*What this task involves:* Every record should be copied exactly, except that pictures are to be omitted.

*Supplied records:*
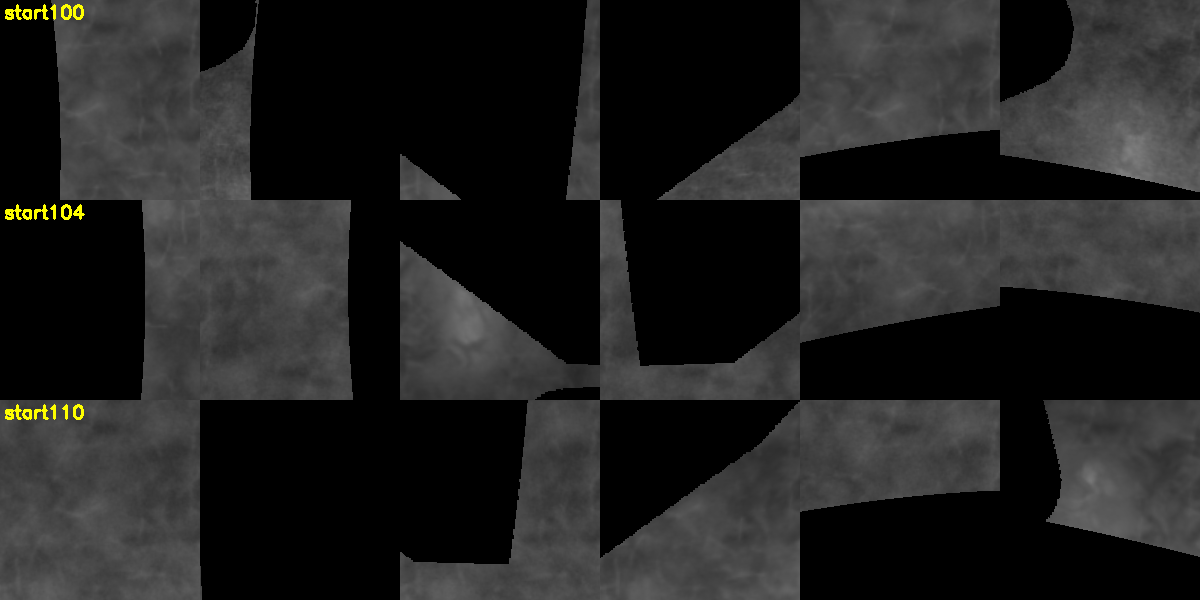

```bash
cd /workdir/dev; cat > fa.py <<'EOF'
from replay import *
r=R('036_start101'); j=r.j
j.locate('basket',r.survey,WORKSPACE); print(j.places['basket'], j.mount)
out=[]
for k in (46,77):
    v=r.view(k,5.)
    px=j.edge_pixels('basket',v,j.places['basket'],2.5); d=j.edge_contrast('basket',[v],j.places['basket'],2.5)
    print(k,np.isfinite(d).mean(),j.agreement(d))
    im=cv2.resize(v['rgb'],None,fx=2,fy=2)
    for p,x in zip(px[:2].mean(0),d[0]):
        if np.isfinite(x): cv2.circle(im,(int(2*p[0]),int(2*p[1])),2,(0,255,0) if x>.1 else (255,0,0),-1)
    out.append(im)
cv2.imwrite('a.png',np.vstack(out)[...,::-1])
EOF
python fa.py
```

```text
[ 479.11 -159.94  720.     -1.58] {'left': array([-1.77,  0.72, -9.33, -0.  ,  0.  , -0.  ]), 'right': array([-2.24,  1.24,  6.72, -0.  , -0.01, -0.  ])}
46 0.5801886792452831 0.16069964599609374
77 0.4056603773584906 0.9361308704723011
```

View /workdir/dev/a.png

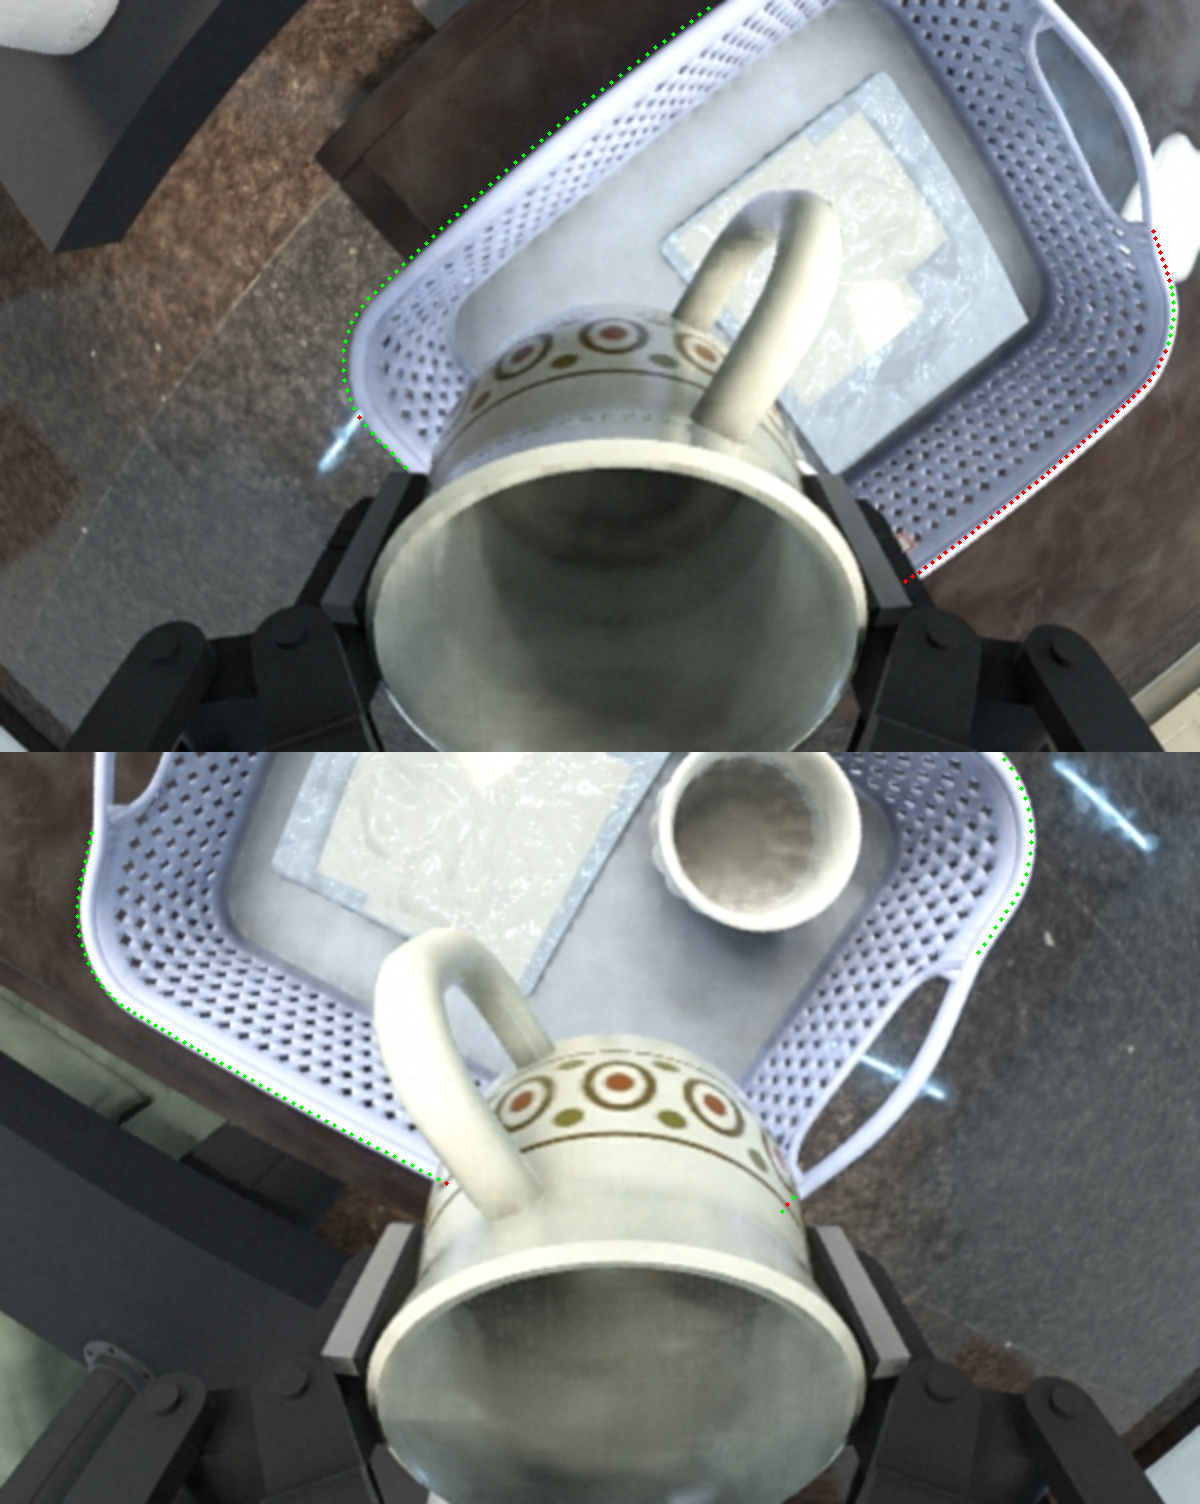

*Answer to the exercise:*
```bash
cd /workdir/dev; cat > fa.py <<'EOF'
from replay import *
r=R('036_start101'); j=r.j
j.locate('basket',r.survey,WORKSPACE); print(j.places['basket'], j.mount)
out=[]
for k in (46,77):
    v=r.view(k,5.)
    px=j.edge_pixels('basket',v,j.places['basket'],2.5); d=j.edge_contrast('basket',[v],j.places['basket'],2.5)
    print(k,np.isfinite(d).mean(),j.agreement(d))
    im=cv2.resize(v['rgb'],None,fx=2,fy=2)
    for p,x in zip(px[:2].mean(0),d[0]):
        if np.isfinite(x): cv2.circle(im,(int(2*p[0]),int(2*p[1])),2,(0,255,0) if x>.1 else (255,0,0),-1)
    out.append(im)
cv2.imwrite('a.png',np.vstack(out)[...,::-1])
EOF
python fa.py
```

```text
[ 479.11 -159.94  720.     -1.58] {'left': array([-1.77,  0.72, -9.33, -0.  ,  0.  , -0.  ]), 'right': array([-2.24,  1.24,  6.72, -0.  , -0.01, -0.  ])}
46 0.5801886792452831 0.16069964599609374
77 0.4056603773584906 0.9361308704723011
```

View /workdir/dev/a.png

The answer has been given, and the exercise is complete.